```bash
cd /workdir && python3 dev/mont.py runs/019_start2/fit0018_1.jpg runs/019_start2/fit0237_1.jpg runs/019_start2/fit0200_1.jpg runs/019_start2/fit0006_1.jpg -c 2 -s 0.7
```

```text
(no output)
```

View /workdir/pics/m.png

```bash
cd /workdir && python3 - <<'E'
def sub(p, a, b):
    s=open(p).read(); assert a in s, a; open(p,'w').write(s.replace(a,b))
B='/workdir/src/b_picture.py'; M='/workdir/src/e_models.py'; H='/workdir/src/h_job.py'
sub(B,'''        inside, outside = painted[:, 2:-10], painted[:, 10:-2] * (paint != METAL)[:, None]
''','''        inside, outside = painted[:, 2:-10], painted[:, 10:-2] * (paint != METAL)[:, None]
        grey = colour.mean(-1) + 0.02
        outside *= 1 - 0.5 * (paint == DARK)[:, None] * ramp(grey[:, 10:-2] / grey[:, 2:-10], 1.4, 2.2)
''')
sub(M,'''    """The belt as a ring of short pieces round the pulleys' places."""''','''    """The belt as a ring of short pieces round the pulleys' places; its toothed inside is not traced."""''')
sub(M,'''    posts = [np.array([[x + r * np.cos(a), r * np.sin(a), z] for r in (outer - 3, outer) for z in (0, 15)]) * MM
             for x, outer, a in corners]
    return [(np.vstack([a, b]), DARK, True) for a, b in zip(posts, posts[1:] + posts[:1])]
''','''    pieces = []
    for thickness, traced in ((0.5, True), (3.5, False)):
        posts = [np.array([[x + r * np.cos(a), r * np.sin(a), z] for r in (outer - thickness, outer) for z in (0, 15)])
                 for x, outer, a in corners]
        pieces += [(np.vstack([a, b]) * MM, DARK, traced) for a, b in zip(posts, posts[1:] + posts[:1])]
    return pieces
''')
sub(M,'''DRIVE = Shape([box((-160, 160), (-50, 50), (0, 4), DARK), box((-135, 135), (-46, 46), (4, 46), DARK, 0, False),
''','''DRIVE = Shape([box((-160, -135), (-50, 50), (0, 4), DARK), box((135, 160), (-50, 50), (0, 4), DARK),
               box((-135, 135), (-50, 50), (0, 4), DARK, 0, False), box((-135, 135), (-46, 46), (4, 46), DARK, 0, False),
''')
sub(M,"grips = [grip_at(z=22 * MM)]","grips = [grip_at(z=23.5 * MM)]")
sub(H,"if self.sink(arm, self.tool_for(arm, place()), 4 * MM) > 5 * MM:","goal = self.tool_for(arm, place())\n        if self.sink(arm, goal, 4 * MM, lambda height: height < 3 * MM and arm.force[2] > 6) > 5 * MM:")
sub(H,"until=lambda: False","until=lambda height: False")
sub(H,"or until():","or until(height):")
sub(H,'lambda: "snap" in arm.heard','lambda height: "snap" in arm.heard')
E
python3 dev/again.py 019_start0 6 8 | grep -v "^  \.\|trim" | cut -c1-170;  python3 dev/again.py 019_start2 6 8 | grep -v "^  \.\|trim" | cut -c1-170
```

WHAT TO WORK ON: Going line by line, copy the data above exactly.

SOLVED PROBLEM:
```bash
cd /workdir && python3 dev/mont.py runs/019_start2/fit0018_1.jpg runs/019_start2/fit0237_1.jpg runs/019_start2/fit0200_1.jpg runs/019_start2/fit0006_1.jpg -c 2 -s 0.7
```

```text
(no output)
```

View /workdir/pics/m.png

```bash
cd /workdir && python3 - <<'E'
def sub(p, a, b):
    s=open(p).read(); assert a in s, a; open(p,'w').write(s.replace(a,b))
B='/workdir/src/b_picture.py'; M='/workdir/src/e_models.py'; H='/workdir/src/h_job.py'
sub(B,'''        inside, outside = painted[:, 2:-10], painted[:, 10:-2] * (paint != METAL)[:, None]
''','''        inside, outside = painted[:, 2:-10], painted[:, 10:-2] * (paint != METAL)[:, None]
        grey = colour.mean(-1) + 0.02
        outside *= 1 - 0.5 * (paint == DARK)[:, None] * ramp(grey[:, 10:-2] / grey[:, 2:-10], 1.4, 2.2)
''')
sub(M,'''    """The belt as a ring of short pieces round the pulleys' places."""''','''    """The belt as a ring of short pieces round the pulleys' places; its toothed inside is not traced."""''')
sub(M,'''    posts = [np.array([[x + r * np.cos(a), r * np.sin(a), z] for r in (outer - 3, outer) for z in (0, 15)]) * MM
             for x, outer, a in corners]
    return [(np.vstack([a, b]), DARK, True) for a, b in zip(posts, posts[1:] + posts[:1])]
''','''    pieces = []
    for thickness, traced in ((0.5, True), (3.5, False)):
        posts = [np.array([[x + r * np.cos(a), r * np.sin(a), z] for r in (outer - thickness, outer) for z in (0, 15)])
                 for x, outer, a in corners]
        pieces += [(np.vstack([a, b]) * MM, DARK, traced) for a, b in zip(posts, posts[1:] + posts[:1])]
    return pieces
''')
sub(M,'''DRIVE = Shape([box((-160, 160), (-50, 50), (0, 4), DARK), box((-135, 135), (-46, 46), (4, 46), DARK, 0, False),
''','''DRIVE = Shape([box((-160, -135), (-50, 50), (0, 4), DARK), box((135, 160), (-50, 50), (0, 4), DARK),
               box((-135, 135), (-50, 50), (0, 4), DARK, 0, False), box((-135, 135), (-46, 46), (4, 46), DARK, 0, False),
''')
sub(M,"grips = [grip_at(z=22 * MM)]","grips = [grip_at(z=23.5 * MM)]")
sub(H,"if self.sink(arm, self.tool_for(arm, place()), 4 * MM) > 5 * MM:","goal = self.tool_for(arm, place())\n        if self.sink(arm, goal, 4 * MM, lambda height: height < 3 * MM and arm.force[2] > 6) > 5 * MM:")
sub(H,"until=lambda: False","until=lambda height: False")
sub(H,"or until():","or until(height):")
sub(H,'lambda: "snap" in arm.heard','lambda height: "snap" in arm.heard')
E
python3 dev/again.py 019_start0 6 8 | grep -v "^  \.\|trim" | cut -c1-170;  python3 dev/again.py 019_start2 6 8 | grep -v "^  \.\|trim" | cut -c1-170
```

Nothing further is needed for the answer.